The current civil and criminal regimes in respect of insider dealing under sections 270 and 291 of the SFO apply to (a) Hong Kong-listed securities or their derivatives; and (b) securities dually-listed in Hong Kong and another jurisdiction or their derivatives. This has resulted in a regulatory gap where the SFC has no direct enforcement power with regards to (a) insider dealing committed in Hong Kong with respect to overseas-listed securities or their derivatives; and (b) insider dealing committed outside Hong Kong in respect of Hong Kong-listed securities or their derivatives.

The SFC has therefore proposed the following key amendments:

  • Modifying the definition of “listed” for both the civil and criminal insider dealing regimes under the SFO to include overseas-listed securities or their derivatives; and

  • Adding new sections to expand the territorial scope of both the civil and criminal insider dealing regimes to cover: (a) any acts of insider dealing involving Hong Kong-listed securities or their derivatives regardless of where they occur; and (b) any acts of insider dealing involving overseas-listed securities or their derivatives if any one or more of such acts occur in Hong Kong.

Take away

The proposed changes to the SFO will have a significant impact on existing business models and the practices of firms operating both in Hong Kong and overseas.
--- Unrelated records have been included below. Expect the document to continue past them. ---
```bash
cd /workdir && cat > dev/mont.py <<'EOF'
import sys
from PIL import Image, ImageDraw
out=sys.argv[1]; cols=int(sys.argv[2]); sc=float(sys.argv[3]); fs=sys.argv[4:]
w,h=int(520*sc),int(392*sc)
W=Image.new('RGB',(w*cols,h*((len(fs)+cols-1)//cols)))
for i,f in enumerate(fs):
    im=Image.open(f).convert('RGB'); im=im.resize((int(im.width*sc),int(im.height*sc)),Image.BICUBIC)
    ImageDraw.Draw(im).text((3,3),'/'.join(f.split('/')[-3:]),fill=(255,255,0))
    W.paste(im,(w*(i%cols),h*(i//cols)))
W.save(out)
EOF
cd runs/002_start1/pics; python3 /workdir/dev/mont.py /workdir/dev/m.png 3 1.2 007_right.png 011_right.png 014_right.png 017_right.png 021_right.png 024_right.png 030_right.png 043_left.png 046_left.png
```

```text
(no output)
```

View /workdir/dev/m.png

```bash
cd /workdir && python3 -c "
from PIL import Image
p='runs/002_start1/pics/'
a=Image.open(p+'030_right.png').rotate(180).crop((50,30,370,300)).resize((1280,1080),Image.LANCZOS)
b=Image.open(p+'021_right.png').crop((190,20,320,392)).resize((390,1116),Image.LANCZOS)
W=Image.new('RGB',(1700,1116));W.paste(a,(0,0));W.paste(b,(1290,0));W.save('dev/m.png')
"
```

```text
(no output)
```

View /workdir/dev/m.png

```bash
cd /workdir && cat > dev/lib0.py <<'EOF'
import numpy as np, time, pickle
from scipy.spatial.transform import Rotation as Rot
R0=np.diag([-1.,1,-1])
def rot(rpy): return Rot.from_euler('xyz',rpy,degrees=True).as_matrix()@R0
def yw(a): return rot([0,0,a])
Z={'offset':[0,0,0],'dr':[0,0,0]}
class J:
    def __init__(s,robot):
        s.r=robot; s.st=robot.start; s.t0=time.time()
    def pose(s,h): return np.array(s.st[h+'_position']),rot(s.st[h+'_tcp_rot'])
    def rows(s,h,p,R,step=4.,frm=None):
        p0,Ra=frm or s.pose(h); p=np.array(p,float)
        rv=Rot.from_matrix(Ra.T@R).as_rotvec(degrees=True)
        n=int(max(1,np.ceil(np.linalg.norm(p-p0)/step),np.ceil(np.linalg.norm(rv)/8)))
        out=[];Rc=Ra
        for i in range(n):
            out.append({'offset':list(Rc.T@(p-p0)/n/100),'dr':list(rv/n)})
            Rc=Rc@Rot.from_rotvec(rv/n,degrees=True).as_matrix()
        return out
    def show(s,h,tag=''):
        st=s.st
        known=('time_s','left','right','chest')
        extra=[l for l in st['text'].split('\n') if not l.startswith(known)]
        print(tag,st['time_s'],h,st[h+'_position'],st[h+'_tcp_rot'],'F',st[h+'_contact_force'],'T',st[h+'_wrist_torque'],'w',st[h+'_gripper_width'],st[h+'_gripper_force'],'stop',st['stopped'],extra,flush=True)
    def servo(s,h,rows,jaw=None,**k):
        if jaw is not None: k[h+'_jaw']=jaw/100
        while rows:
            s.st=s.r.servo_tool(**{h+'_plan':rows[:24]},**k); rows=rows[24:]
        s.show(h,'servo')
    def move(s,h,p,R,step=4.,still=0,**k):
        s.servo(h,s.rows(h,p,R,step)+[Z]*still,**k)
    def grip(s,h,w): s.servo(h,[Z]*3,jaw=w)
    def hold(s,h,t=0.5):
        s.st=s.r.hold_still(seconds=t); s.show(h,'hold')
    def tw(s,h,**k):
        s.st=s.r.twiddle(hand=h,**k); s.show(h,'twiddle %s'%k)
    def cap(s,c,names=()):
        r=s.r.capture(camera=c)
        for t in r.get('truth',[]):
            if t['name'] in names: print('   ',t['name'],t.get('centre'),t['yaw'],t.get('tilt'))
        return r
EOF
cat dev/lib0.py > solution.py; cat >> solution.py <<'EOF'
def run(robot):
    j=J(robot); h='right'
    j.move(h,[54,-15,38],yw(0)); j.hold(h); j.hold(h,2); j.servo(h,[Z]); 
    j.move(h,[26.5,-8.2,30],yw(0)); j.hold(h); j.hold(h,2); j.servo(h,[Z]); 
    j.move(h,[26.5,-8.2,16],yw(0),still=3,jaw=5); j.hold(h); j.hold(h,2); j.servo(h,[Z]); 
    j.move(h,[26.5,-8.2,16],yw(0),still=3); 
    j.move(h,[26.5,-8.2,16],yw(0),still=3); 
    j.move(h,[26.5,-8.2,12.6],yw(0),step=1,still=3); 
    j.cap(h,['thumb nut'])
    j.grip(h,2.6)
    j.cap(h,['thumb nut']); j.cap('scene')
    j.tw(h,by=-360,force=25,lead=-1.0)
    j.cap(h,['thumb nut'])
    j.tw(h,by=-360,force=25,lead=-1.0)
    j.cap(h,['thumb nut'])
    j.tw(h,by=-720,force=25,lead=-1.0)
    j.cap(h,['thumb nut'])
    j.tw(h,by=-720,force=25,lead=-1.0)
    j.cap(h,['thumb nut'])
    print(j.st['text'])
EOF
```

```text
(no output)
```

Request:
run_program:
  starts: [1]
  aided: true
For example, firms which issue an open invitation to invest in financial products without first getting authorisation from the SFC, may no longer be able to do so after the amendment to section 103 of the SFO. It is contemplated that, after the conclusion of the consultation, the legislative process will proceed immediately and that the new regime will be in place very quickly. Firms should start reviewing their existing business models and practices and seek independent legal advice on their continued compliance under the new regime.